There have been coroners’ inquests and tribunals of inquiry into the deaths of people who died during or after being released from garda custody where suspected intoxication was present when arrested; in some cases the coroner has recommended that garda powers be extended to detain a person who is a danger to themselves. This may have an obvious rationale, but does not address the main issue that garda stations are not the appropriate location to detain a person who is intoxicated as to be a continued risk to themselves or others.

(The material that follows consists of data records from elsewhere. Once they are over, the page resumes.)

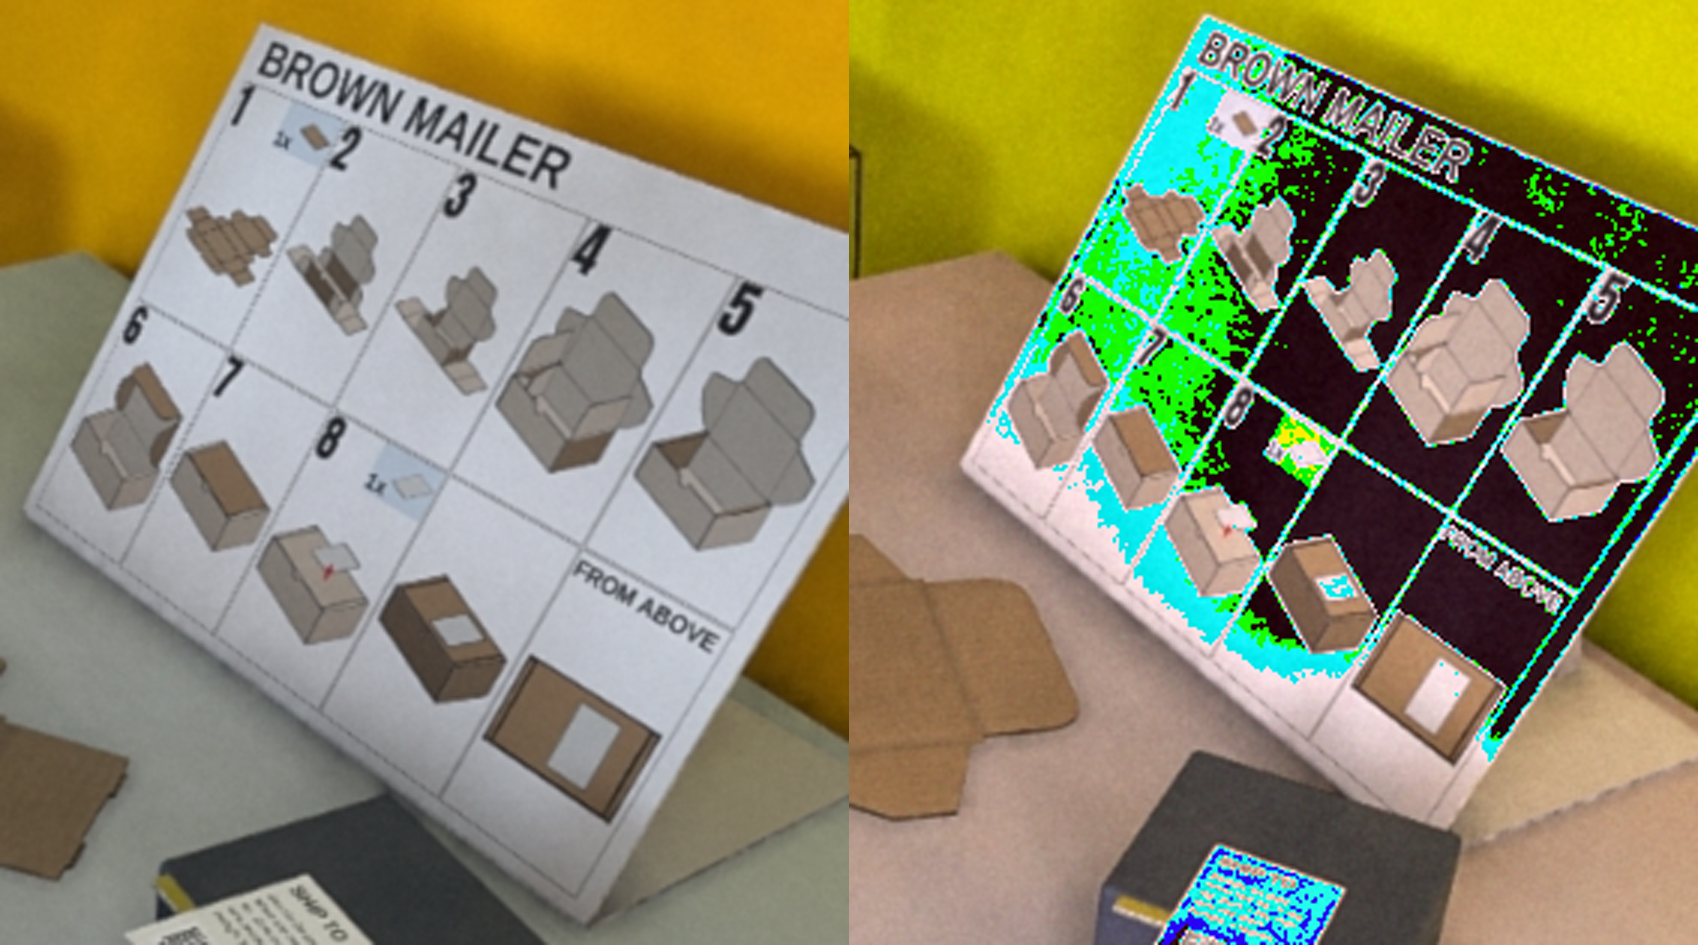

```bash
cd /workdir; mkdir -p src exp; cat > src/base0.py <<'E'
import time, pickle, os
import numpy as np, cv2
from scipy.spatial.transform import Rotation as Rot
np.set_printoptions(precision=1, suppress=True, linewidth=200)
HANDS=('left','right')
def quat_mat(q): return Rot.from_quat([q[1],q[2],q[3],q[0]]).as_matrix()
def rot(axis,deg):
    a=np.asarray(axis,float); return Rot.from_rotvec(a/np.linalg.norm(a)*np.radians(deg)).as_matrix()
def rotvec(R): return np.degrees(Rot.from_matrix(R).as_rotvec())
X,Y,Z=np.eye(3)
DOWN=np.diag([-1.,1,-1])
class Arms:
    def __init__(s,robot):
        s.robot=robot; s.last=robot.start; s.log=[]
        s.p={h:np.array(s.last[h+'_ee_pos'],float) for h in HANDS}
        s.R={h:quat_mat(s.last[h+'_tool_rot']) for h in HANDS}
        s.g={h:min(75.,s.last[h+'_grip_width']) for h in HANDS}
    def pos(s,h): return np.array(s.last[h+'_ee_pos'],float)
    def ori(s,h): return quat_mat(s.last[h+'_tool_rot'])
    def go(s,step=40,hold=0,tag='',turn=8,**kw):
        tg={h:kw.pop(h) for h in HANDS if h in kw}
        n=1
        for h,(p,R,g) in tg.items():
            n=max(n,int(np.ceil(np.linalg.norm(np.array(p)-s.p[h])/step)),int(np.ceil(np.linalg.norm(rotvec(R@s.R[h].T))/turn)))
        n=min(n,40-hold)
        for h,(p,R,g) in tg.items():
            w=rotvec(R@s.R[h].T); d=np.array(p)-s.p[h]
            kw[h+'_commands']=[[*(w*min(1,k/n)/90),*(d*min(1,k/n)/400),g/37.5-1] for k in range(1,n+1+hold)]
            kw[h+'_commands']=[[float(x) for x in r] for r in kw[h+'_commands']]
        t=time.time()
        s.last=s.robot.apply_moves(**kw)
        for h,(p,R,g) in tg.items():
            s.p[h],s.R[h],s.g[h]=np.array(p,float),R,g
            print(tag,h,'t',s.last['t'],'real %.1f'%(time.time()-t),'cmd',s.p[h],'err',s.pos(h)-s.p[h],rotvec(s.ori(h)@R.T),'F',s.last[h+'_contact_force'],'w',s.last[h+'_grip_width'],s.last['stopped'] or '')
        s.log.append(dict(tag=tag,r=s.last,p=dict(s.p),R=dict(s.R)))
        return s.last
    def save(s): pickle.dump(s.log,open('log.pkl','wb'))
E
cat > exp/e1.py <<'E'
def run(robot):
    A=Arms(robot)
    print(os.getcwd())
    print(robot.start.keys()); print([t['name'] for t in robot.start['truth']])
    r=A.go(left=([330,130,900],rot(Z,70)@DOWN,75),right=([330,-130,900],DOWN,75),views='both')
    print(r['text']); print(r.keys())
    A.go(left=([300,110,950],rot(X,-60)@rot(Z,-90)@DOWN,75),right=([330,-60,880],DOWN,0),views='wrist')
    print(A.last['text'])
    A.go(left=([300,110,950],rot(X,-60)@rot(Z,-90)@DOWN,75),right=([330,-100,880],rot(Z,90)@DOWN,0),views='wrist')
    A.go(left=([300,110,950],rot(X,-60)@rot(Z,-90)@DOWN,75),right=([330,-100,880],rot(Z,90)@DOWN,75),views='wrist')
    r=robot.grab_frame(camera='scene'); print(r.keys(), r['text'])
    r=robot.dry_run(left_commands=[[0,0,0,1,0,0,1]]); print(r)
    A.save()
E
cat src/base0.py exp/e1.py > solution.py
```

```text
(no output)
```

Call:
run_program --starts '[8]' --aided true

It is highly likely that many new recruits may make their first arrest for an offence under section 4 of the Criminal Justice (Public Order) Act, as it was for many of their colleagues. It remains that there is no power of detention within that Act allowing preventative detention for an intoxicated person. It places gardaí in a position where they are required to ensure the safety for a person in their care but with questionable legal powers in doing so other than an Act from 1874. Obligation to the protection of life under the ECHR and the responsibilities under section 7 of the Garda Síochána (2005) Act applies – but there must be a legal basis for garda action.
If any member is concerned that there is any danger to life in a garda station, is the garda station the appropriate place for that person? It leaves a member-in-charge with the duty of care to the person and the decision to release with a possibility they remain under the influence of an intoxicant. There is no detention provision under the current legislation and the situation shall continue to present a policing issue.
Recent developments in road traffic legislation provided a power of detention beyond their processing at the station when arrested for drunken driving. This power to detain is justifiable and proportionate as the processing at the station, if a breath specimen is given and there is presence of alcohol in the breath, or blood or urine specimen is given where a medical doctor is called to the station and the medical opinion is that the arrested person is intoxicated. What results is a report from the intoxilizer or a qualified medical opinion that the person is intoxicated – which can support the garda’s opinion that the person is still intoxicated and not eligible for release for a fixed period provided. An arrest under the Criminal Justice (Public Order) Act is very much a subjective application.
The Pogues and Kirsty MacColl sung about celebrating Christmas Eve in the drunk tank, but that was in America; the drunk tank cannot exist in this jurisdiction under current legislation. It leaves members of An Garda Síochána in the impossible position to navigate their legal powers to ensure that the person is given the best treatment while in custody and that such actions have a basis in law. In the absence of a specific power to detain, it may require a member to seek intervention from a trained medical professional to monitor their recovery, whether in a garda station or an alternative location.
Darren Martin is a D/Garda. He holds a BL, Barrister-at-Law from the Honourable Society of Kings Inns. A Master of Laws (LL.M) A Master of Science (MSc) in Police Science and Management, A Bachelor of Civil Law (BCL), and a Bachelor of Arts Hons (BA) Administration of Justice. All views expressed do not constitute legal advice.